Вся грубость современной культуры и ее «социального пафоса» воплощена в грузовике.
Говорит, кричит, заикаясь, со слюной во рту, глаза сквозь криво висящее пенсне кажутся особенно яростными. Галстучек высоко вылез сзади на грязный бумажный воротничок, жилет донельзя запакощенный, на плечах кургузого пиджачка — перхоть, сальные жидкие волосы всклокочены…»
Достаточно посмотреть лишь на такого «борца за идеалы», чтобы навеки возненавидеть всю эту шпану — революционеров! — говорил Бунин, вернувшись домой. — Вся эта инородческая братия уже, кажется, уверилась вполне, что может попирать нас, великороссов!
«Передовые идеи» пролетарским молотом вбивались в общество, раскалывая его.
ПОД ГОРОЙ РАСТЕТ ОЛЬХА
1
В «Праге» после октябрьского переворота, кроме подскочивших цен, внешне почти ничего не изменилось. Кухня отменная, слуги вышколенные. Но словно над всей прежней легкой и беззаботной атмосферой пронеслось что-то темное, тревожное.
Братья без аппетита съели обед и вновь оказались на Арбатской площади. На стене дома висела старая, чудом сохранившаяся афишка:
— Теперь такую не повесят, — сказал Юлий. — Да и кто из обывателей знает подписи Челнокова или Никитина?
Иван Алексеевич согласно кивнул:
— Большевики и те, кто примазался к революции, шарят по домам, когда им хочется. Говорят, Цетлиных обыскивали. Унесли много драгоценностей.
— Цетлины, положим, богатые люди. У них плантации то ли кофейные, то ли табачные где-то в Южной Америке. А вот когда грабят какого-нибудь несчастного журналиста — это истинное злодейство.

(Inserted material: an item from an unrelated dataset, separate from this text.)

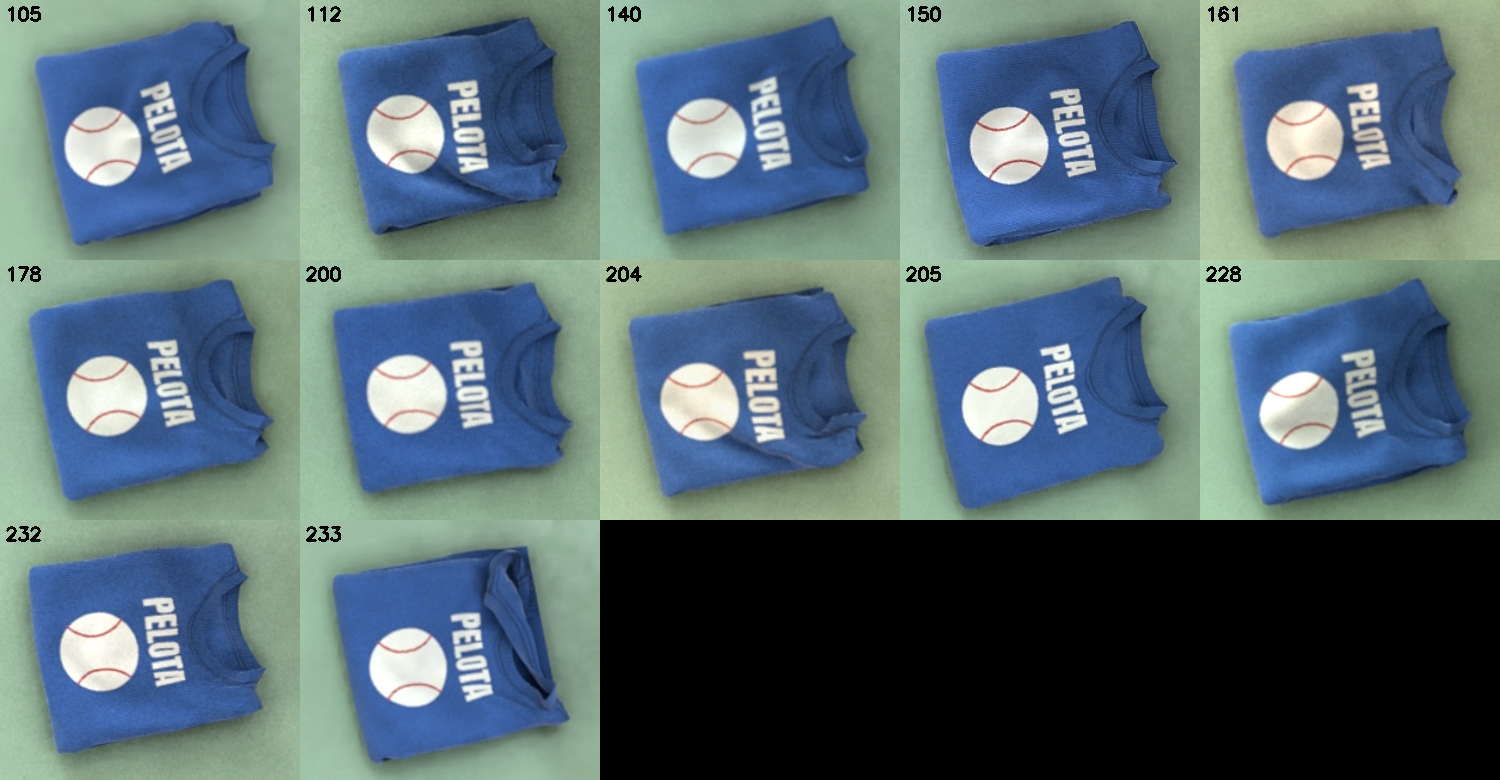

— Журналисты, журналисты… А кто, как не журналисты и литераторы, на протяжении нескольких десятилетий развращали толпу? — гневно произнес Бунин. — Прививали ненависть к интеллигенции, к помещикам, призывали уничтожить «проклятых эксплуататоров», восхваляли разгул и анархию… Все это делала зловредная пишущая братия.
Юлий вступился за журналистов:
— Конечно, безответственные литераторы были, но сколько и искренних, честных, которые обличали…
— «Язвы и пороки общества»? — скептически улыбнулся Бунин. — Да и сами те, кто обличал и бичевал, жили припеваючи. И вообще, литературный подход к жизни нас всех отравил. Ведь это надо только додуматься: всю многообразную жизнь России XIX столетия разбить на периоды и каждое десятилетие определить его литературным героем: Чацкий, Онегин, Печорин, Базаров… Что может быть наивней, особенно ежели вспомнить, что героям было одному «осьмнадцать» лет, другому девятнадцать, а самому старшему аж двадцать!
А нынешние окаянные дни! Ведь найдется свора борзописцев, которые всячески будут прославлять и «великий Октябрь», и его «достижения». Какого-нибудь Михрютку, дробящего дубинкой антикварную мебель или венецианское зеркало, назовут «провозвестником грядущего».
…Кровавый шар солнца склонялся к чистому, не затуманенному даже легким облачком горизонту. Воздух холодел все более. Бунин поежился, плотней запахнул пальто. Братья направились к Телешову.
На Арбате сбился народ, кто-то, взобравшись на ящики, кидал в толпу злые выкрики, из которых можно было разобрать лишь отдельные слова: «Позор тирании», «Обагрим кровью», «Смерть буржуазии…»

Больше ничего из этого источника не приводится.